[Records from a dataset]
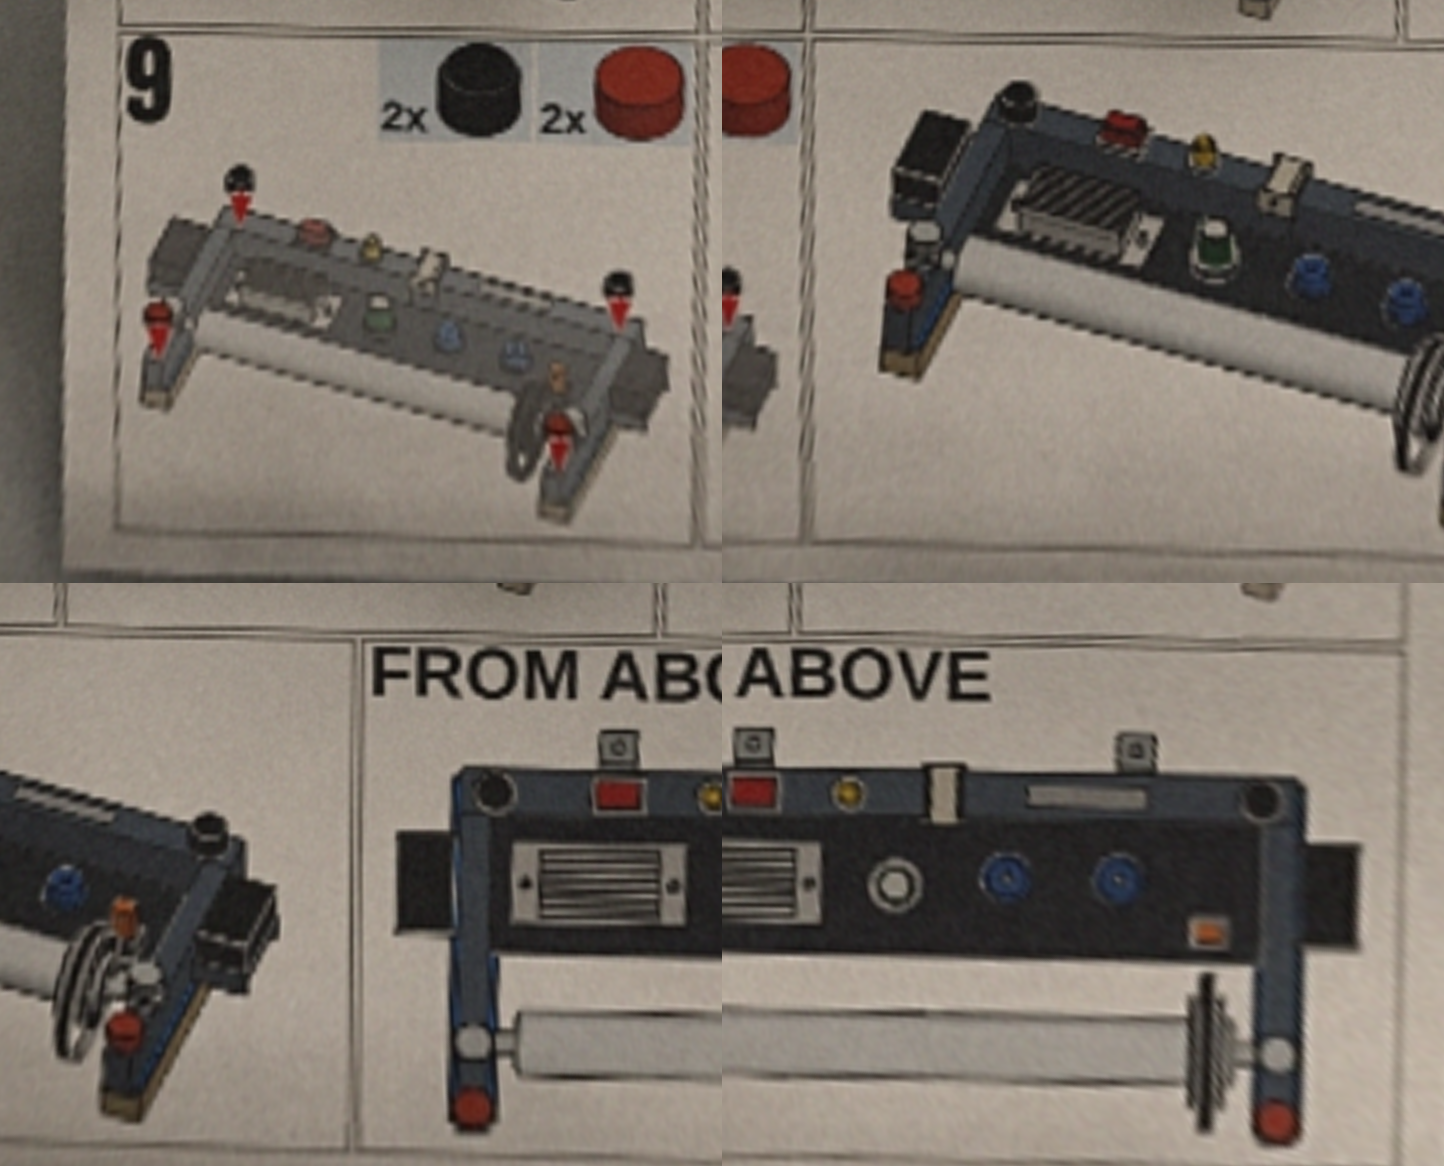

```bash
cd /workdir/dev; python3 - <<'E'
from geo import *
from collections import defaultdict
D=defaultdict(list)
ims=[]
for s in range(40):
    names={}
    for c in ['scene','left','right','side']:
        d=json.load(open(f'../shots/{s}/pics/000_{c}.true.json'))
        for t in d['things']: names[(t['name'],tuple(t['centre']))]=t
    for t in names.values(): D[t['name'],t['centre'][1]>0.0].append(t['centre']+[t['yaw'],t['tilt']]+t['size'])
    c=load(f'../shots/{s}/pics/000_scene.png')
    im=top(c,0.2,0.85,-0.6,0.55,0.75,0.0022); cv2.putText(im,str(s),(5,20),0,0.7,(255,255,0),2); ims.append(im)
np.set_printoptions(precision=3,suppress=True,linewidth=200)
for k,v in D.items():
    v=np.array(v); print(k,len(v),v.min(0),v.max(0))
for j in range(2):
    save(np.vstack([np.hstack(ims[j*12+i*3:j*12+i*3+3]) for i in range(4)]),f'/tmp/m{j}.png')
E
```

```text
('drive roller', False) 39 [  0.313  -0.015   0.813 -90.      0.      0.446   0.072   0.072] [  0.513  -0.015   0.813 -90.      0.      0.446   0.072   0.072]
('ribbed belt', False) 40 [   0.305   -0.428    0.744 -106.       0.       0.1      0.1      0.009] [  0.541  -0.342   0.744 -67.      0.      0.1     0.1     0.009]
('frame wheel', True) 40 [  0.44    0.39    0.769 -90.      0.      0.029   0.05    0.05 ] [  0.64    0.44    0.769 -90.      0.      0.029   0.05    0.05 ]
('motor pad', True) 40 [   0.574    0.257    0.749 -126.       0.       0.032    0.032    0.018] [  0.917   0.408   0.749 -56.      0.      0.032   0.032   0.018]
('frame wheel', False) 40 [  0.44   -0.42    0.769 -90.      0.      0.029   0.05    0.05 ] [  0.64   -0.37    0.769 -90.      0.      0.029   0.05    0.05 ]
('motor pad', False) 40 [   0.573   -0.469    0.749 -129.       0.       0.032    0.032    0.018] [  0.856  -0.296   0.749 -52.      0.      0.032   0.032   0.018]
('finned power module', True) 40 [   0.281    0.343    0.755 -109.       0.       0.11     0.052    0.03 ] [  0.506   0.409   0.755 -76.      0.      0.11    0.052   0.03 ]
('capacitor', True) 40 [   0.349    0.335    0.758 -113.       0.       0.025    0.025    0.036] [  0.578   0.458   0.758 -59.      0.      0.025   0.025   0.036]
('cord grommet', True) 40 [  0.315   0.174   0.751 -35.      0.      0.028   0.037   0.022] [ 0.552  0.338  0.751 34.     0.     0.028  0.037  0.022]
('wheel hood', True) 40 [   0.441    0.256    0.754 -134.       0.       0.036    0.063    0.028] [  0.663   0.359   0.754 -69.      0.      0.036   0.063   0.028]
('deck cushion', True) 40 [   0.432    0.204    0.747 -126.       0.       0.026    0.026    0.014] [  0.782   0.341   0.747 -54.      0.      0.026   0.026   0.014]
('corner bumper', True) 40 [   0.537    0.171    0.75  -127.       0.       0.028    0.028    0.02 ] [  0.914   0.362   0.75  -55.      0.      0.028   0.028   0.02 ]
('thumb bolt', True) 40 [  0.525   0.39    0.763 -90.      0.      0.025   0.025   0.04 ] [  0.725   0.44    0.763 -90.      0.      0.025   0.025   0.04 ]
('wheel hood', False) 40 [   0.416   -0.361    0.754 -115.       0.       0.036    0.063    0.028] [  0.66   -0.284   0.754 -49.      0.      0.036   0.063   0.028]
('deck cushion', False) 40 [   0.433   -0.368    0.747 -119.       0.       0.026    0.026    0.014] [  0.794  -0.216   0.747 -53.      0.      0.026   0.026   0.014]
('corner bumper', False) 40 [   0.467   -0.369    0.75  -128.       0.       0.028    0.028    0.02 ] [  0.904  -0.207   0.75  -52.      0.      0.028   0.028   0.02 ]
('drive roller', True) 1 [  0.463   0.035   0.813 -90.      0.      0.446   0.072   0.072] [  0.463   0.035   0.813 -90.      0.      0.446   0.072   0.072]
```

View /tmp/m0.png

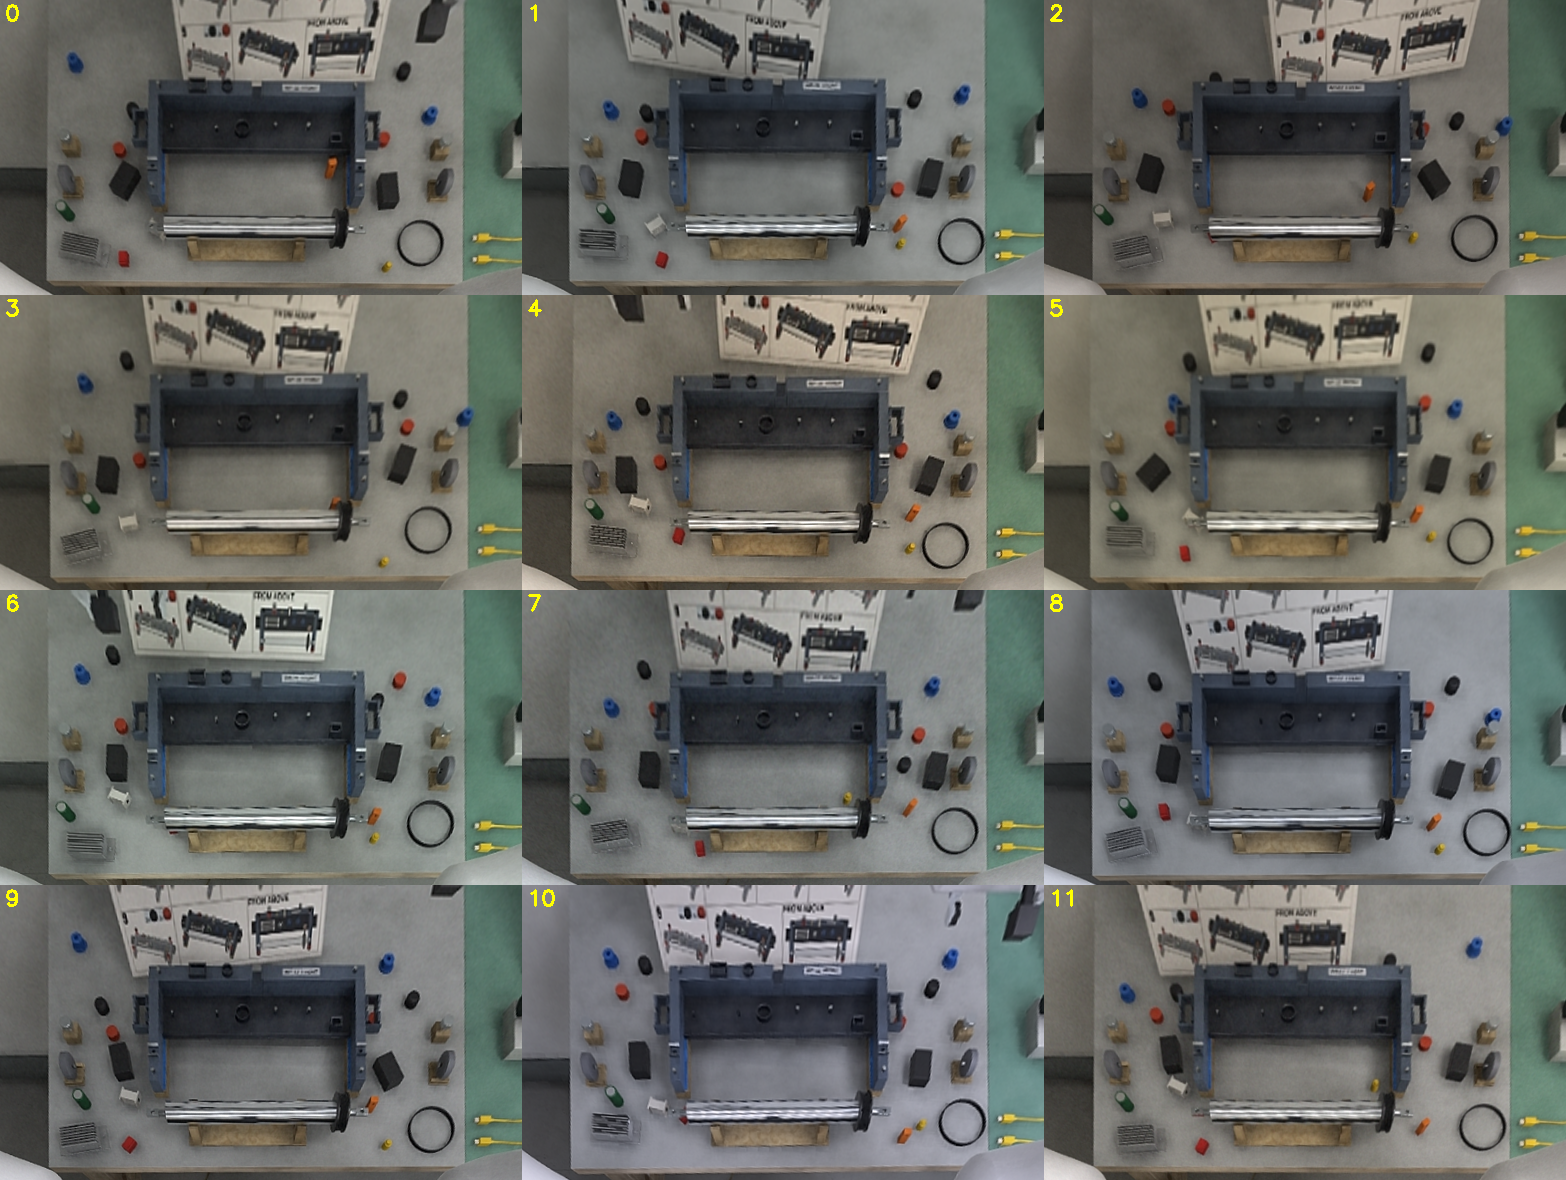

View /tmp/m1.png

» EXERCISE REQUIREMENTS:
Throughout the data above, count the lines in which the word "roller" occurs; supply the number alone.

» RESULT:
2